Denial of community transmission hurting India's fight against Covid-19

India's limited healthcare resources are being spent trying to trace transmission chains of the virus. PHOTO: REUTERS

NEW DELHI - Ever since the first case of Covid-19 was detected in the country on Jan 30, India has steadfastly denied community transmission of coronavirus. The term refers to a person-to-person spread of an infection where the source is difficult to trace.

India's denial implies that it is capable of tracing the source of every coronavirus infection in the country.

It is a claim dismissed by many who argue that the virus has begun spreading among population groups that have little to do with travel or have had no contact with travellers.

This denial of community transmission has worrying implications, they add, because India's limited healthcare resources are being spent trying to trace transmission chains of the virus in areas with community transmission when they should instead be dedicated to isolating and treating those infected.

India currently has the fourth-highest number of Covid-19 cases, trailing the US, Brazil and Russia, with at least 440,215 cases and more than 14,011 deaths. On Sunday (June 21), it registered its biggest single-day spike of 15,372 cases.

But despite a rapidly growing caseload three months since the country's borders were sealed from incoming travellers, the Indian government maintains there is no community transmission.

"India is such a large country and the prevalence is so low in our country. We have found the prevalence is less than 1 per cent in these small districts," Dr Balram Bhargava, the director-general of the Indian Council of Medical Research (ICMR), told a press conference on June 11.

He was speaking to discuss findings of India's first sero-survey on the spread of Covid-19 that found a prevalence rate of 0.73 per cent in 83 districts surveyed.

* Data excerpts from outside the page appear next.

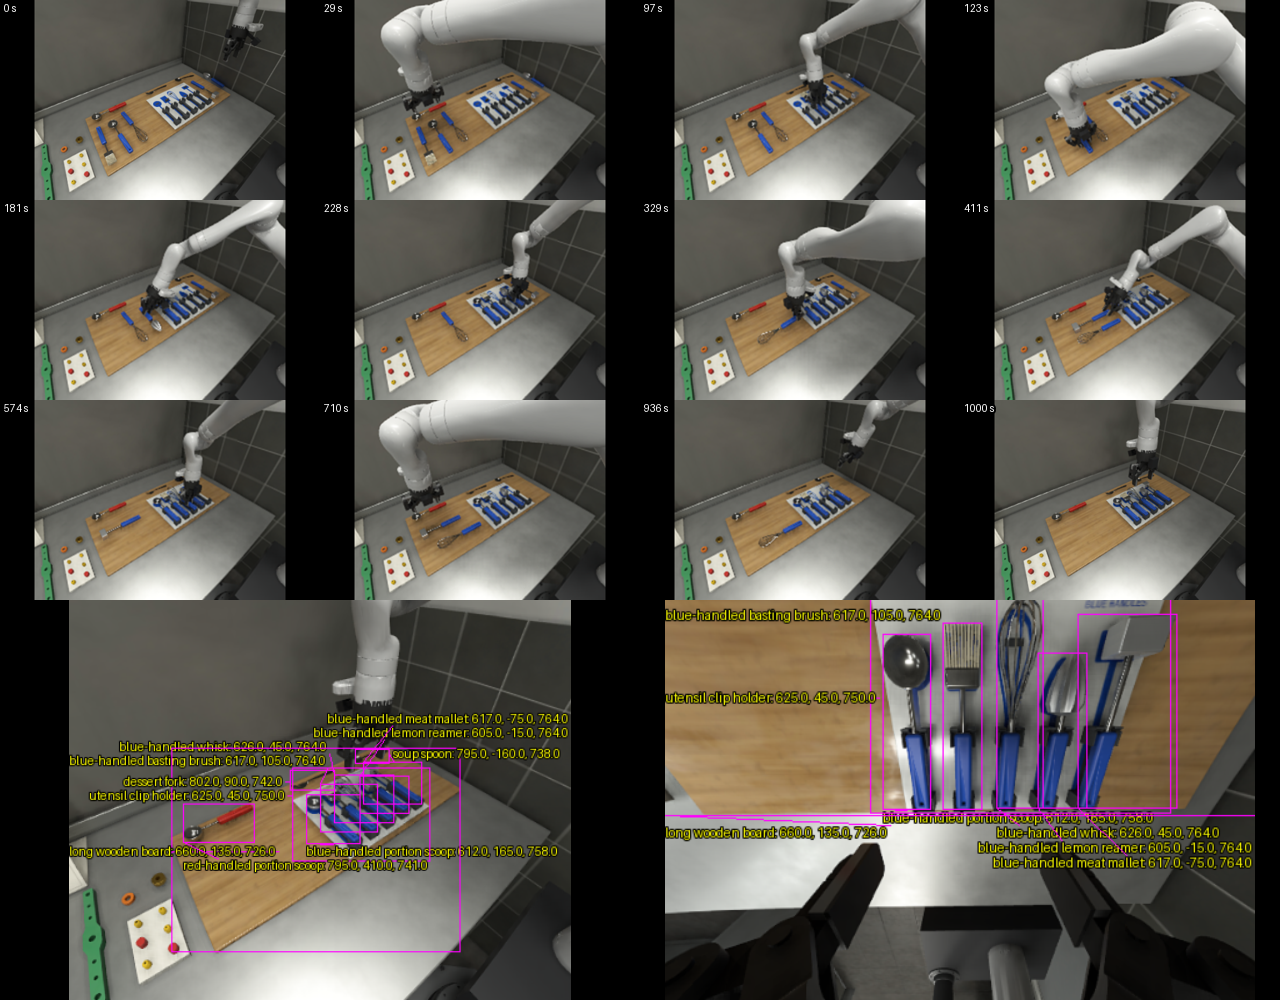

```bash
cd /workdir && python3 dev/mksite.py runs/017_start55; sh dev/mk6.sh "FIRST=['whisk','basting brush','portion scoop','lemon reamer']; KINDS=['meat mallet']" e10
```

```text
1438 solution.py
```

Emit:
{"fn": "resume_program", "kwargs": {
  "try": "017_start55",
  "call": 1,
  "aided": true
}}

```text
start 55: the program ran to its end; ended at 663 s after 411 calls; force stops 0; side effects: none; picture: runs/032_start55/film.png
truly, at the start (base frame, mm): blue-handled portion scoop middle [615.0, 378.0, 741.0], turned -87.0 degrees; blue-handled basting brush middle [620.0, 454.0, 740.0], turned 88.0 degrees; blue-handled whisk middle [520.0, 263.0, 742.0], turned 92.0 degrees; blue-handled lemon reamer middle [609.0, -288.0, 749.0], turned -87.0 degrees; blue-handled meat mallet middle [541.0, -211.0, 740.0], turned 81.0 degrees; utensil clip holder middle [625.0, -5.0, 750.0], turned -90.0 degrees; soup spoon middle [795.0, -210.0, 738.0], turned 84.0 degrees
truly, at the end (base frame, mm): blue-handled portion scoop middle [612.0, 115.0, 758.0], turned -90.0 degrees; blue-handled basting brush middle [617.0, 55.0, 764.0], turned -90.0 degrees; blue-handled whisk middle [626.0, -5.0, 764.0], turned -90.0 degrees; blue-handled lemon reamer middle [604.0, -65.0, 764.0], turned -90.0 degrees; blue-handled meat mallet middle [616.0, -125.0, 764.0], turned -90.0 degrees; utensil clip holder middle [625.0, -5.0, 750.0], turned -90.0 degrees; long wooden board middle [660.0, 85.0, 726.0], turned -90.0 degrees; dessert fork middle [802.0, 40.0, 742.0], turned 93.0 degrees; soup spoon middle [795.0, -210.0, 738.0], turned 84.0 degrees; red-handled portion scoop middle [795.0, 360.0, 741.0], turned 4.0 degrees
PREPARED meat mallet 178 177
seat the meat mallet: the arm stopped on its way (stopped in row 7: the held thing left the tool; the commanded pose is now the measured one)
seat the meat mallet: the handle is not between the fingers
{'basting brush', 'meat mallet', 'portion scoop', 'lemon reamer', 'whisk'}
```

A sero-survey is conducted by testing blood serum drawn from a sample of people in a community to detect antibodies.

"In the urban areas, it may be slightly higher. In the containment areas it may be slightly higher. But... India is not in community transmission," he added.

The extent of Covid-19's spread varies greatly across India. While Kerala has managed relatively well in containing the pandemic with discernible transmission chains, Maharashtra, Delhi, Tamil Nadu and Gujarat have seen a worrying rise in the number of cases, with embedded chains of transmission that remain untraceable.

A study conducted in April by some researchers, including those from ICMR, had even found that 39.2 per cent of the Covid-19 cases analysed in the country did not report any history of contact with a known case or international travel.

Referring to Delhi, where cases have shot past 62,655, Ms K. Sujatha Rao, a former top bureaucrat at the Ministry of Health and Family Welfare, tweeted on Tuesday (June 23) to say not acknowledging community transmission in the city means scarce resources and energies are "being wasted doing half-hearted tracing".

"Once in community (transmission), strategy is to test aggressively, isolate the infected and focus on early treatment. I think GOI is stuck with some ego problem... What about lives?" she added, referring to the government of India.

Delhi's Minister of Health Satyendar Jain, who is recovering from Covid-19, had earlier this month said the source of the disease remains unknown in 50 per cent of the cases in the city but added that it was up to the federal government to declare whether the city had entered the community transmission phase.

Dr T. Jacob John, a well-known Indian virologist, told The Straits Times that denying community transmission had sent out the wrong message at a time when every other person should be considered potentially infected. "If you don't admit it, people will think there is no risk in walking around without a mask or getting together in groups," he said.

Less than 1 per cent of India's population has been tested for Covid-19, which means there is no available data to ascertain the extent of the disease's spread in the rest of the population. "What happens to the 99 per cent is not known. If it is unknown, simply deny it," Dr John said, referring to the government's refusal to acknowledge community transmission. "Denial is a response to what you cannot handle. If you do not know how to manage a problem, you deny the problem."

He added that tracing every chain of transmission in a country of 1.38 billion people is impossible and recommended a strategy that instead empowers doctors across the country with the knowledge to clinically diagnose Covid-19, based on specific criteria for the disease, followed up by confirmation tests when possible.

Public health experts say acknowledging community transmission will shift the focus from containment to mitigation, leading to policy changes such as a more liberal testing regime. Under the current strategy recommended by ICMR, testing is mostly limited to symptomatic people with international travel or exposure to known contacts. It adds that those without any contact but with influenza-like symptoms will be tested if they are from containment zones or hot spots.

Dr T. Sundararaman, the former executive director of the National Health Systems Resource Centre, said testing should have been allowed for symptomatic people without any contact history, which would have enabled a higher detection of cases and, thereby, pre-empting possible clusters.

"At some point, we defined ourselves to say that since there is no community transmission, we will not test anybody without contact and since we tested nobody without contact history, we did not find anybody positive without contacts," he told The Straits Times. "It was a circuitous logic and therefore it prevented a judicious early discovery of surveillance and clusters."